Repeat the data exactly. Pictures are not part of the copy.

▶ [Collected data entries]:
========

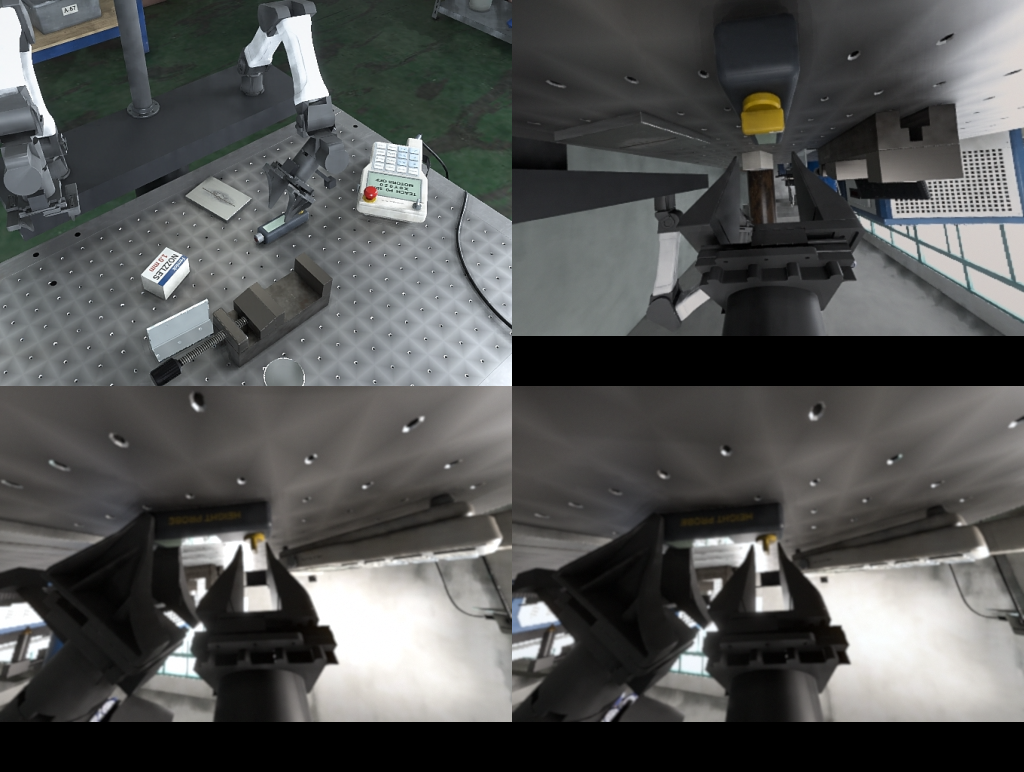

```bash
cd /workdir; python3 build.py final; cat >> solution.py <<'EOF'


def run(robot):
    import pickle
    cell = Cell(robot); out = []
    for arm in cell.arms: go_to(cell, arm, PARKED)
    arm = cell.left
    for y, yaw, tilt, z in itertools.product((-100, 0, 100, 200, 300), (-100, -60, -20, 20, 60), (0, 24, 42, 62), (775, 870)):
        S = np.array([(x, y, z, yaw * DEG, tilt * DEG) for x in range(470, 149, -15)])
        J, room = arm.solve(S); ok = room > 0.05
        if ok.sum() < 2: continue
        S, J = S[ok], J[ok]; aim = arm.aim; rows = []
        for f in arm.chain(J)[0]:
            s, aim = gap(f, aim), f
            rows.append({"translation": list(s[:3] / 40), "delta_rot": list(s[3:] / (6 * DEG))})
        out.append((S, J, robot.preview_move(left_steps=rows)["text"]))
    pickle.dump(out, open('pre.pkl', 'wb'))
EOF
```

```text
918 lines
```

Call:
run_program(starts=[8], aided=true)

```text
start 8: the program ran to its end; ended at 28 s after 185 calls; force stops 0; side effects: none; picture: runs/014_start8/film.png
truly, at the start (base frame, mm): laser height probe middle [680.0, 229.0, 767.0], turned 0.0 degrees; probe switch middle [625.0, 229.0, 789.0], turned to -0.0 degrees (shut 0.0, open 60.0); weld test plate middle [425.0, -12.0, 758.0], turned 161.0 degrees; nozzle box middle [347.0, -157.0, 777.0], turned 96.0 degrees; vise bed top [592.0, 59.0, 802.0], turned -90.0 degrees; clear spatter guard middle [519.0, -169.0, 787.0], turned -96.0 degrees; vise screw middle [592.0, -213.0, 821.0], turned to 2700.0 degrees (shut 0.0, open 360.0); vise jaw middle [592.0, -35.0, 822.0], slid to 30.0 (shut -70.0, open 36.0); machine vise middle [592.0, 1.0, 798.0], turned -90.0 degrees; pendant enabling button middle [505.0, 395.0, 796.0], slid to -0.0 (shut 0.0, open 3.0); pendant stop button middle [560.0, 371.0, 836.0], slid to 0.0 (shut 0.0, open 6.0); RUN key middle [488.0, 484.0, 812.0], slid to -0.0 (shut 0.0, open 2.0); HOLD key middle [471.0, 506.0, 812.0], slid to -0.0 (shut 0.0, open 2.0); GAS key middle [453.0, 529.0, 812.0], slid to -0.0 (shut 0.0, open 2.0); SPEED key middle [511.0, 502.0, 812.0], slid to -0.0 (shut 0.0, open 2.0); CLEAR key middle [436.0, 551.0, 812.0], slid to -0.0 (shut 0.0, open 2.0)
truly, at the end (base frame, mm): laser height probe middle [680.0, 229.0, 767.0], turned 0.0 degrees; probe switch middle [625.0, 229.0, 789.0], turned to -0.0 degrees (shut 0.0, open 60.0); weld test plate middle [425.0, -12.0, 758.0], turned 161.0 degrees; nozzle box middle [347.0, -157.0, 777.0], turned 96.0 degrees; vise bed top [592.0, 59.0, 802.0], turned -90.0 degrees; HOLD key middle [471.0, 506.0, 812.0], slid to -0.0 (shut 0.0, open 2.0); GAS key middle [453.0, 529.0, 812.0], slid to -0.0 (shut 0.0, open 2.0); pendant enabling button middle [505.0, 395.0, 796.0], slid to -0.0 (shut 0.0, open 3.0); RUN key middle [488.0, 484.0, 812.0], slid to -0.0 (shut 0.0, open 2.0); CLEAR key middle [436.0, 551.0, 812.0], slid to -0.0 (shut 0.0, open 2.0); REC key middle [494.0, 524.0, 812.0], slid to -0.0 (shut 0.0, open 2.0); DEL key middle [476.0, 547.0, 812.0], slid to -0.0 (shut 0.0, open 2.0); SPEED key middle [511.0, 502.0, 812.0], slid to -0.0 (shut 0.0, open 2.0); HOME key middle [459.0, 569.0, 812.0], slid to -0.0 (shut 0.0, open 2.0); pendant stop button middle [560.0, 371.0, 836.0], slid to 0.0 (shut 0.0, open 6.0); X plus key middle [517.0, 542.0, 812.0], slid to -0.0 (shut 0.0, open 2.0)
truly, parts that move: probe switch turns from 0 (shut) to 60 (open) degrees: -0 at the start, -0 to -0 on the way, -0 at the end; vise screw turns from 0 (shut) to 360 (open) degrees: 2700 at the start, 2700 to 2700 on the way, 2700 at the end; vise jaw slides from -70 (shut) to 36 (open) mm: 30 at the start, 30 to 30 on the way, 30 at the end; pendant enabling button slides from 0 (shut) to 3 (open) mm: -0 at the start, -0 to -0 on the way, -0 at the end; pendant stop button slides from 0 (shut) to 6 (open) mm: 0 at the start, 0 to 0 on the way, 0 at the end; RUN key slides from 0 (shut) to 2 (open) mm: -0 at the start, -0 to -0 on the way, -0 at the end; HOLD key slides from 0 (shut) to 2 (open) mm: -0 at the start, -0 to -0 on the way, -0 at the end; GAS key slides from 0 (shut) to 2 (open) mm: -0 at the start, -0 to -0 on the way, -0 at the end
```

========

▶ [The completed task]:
```bash
cd /workdir; python3 build.py final; cat >> solution.py <<'EOF'


def run(robot):
    import pickle
    cell = Cell(robot); out = []
    for arm in cell.arms: go_to(cell, arm, PARKED)
    arm = cell.left
    for y, yaw, tilt, z in itertools.product((-100, 0, 100, 200, 300), (-100, -60, -20, 20, 60), (0, 24, 42, 62), (775, 870)):
        S = np.array([(x, y, z, yaw * DEG, tilt * DEG) for x in range(470, 149, -15)])
        J, room = arm.solve(S); ok = room > 0.05
        if ok.sum() < 2: continue
        S, J = S[ok], J[ok]; aim = arm.aim; rows = []
        for f in arm.chain(J)[0]:
            s, aim = gap(f, aim), f
            rows.append({"translation": list(s[:3] / 40), "delta_rot": list(s[3:] / (6 * DEG))})
        out.append((S, J, robot.preview_move(left_steps=rows)["text"]))
    pickle.dump(out, open('pre.pkl', 'wb'))
EOF
```

```text
918 lines
```

Call:
run_program(starts=[8], aided=true)

```text
start 8: the program ran to its end; ended at 28 s after 185 calls; force stops 0; side effects: none; picture: runs/014_start8/film.png
truly, at the start (base frame, mm): laser height probe middle [680.0, 229.0, 767.0], turned 0.0 degrees; probe switch middle [625.0, 229.0, 789.0], turned to -0.0 degrees (shut 0.0, open 60.0); weld test plate middle [425.0, -12.0, 758.0], turned 161.0 degrees; nozzle box middle [347.0, -157.0, 777.0], turned 96.0 degrees; vise bed top [592.0, 59.0, 802.0], turned -90.0 degrees; clear spatter guard middle [519.0, -169.0, 787.0], turned -96.0 degrees; vise screw middle [592.0, -213.0, 821.0], turned to 2700.0 degrees (shut 0.0, open 360.0); vise jaw middle [592.0, -35.0, 822.0], slid to 30.0 (shut -70.0, open 36.0); machine vise middle [592.0, 1.0, 798.0], turned -90.0 degrees; pendant enabling button middle [505.0, 395.0, 796.0], slid to -0.0 (shut 0.0, open 3.0); pendant stop button middle [560.0, 371.0, 836.0], slid to 0.0 (shut 0.0, open 6.0); RUN key middle [488.0, 484.0, 812.0], slid to -0.0 (shut 0.0, open 2.0); HOLD key middle [471.0, 506.0, 812.0], slid to -0.0 (shut 0.0, open 2.0); GAS key middle [453.0, 529.0, 812.0], slid to -0.0 (shut 0.0, open 2.0); SPEED key middle [511.0, 502.0, 812.0], slid to -0.0 (shut 0.0, open 2.0); CLEAR key middle [436.0, 551.0, 812.0], slid to -0.0 (shut 0.0, open 2.0)
truly, at the end (base frame, mm): laser height probe middle [680.0, 229.0, 767.0], turned 0.0 degrees; probe switch middle [625.0, 229.0, 789.0], turned to -0.0 degrees (shut 0.0, open 60.0); weld test plate middle [425.0, -12.0, 758.0], turned 161.0 degrees; nozzle box middle [347.0, -157.0, 777.0], turned 96.0 degrees; vise bed top [592.0, 59.0, 802.0], turned -90.0 degrees; HOLD key middle [471.0, 506.0, 812.0], slid to -0.0 (shut 0.0, open 2.0); GAS key middle [453.0, 529.0, 812.0], slid to -0.0 (shut 0.0, open 2.0); pendant enabling button middle [505.0, 395.0, 796.0], slid to -0.0 (shut 0.0, open 3.0); RUN key middle [488.0, 484.0, 812.0], slid to -0.0 (shut 0.0, open 2.0); CLEAR key middle [436.0, 551.0, 812.0], slid to -0.0 (shut 0.0, open 2.0); REC key middle [494.0, 524.0, 812.0], slid to -0.0 (shut 0.0, open 2.0); DEL key middle [476.0, 547.0, 812.0], slid to -0.0 (shut 0.0, open 2.0); SPEED key middle [511.0, 502.0, 812.0], slid to -0.0 (shut 0.0, open 2.0); HOME key middle [459.0, 569.0, 812.0], slid to -0.0 (shut 0.0, open 2.0); pendant stop button middle [560.0, 371.0, 836.0], slid to 0.0 (shut 0.0, open 6.0); X plus key middle [517.0, 542.0, 812.0], slid to -0.0 (shut 0.0, open 2.0)
truly, parts that move: probe switch turns from 0 (shut) to 60 (open) degrees: -0 at the start, -0 to -0 on the way, -0 at the end; vise screw turns from 0 (shut) to 360 (open) degrees: 2700 at the start, 2700 to 2700 on the way, 2700 at the end; vise jaw slides from -70 (shut) to 36 (open) mm: 30 at the start, 30 to 30 on the way, 30 at the end; pendant enabling button slides from 0 (shut) to 3 (open) mm: -0 at the start, -0 to -0 on the way, -0 at the end; pendant stop button slides from 0 (shut) to 6 (open) mm: 0 at the start, 0 to 0 on the way, 0 at the end; RUN key slides from 0 (shut) to 2 (open) mm: -0 at the start, -0 to -0 on the way, -0 at the end; HOLD key slides from 0 (shut) to 2 (open) mm: -0 at the start, -0 to -0 on the way, -0 at the end; GAS key slides from 0 (shut) to 2 (open) mm: -0 at the start, -0 to -0 on the way, -0 at the end
```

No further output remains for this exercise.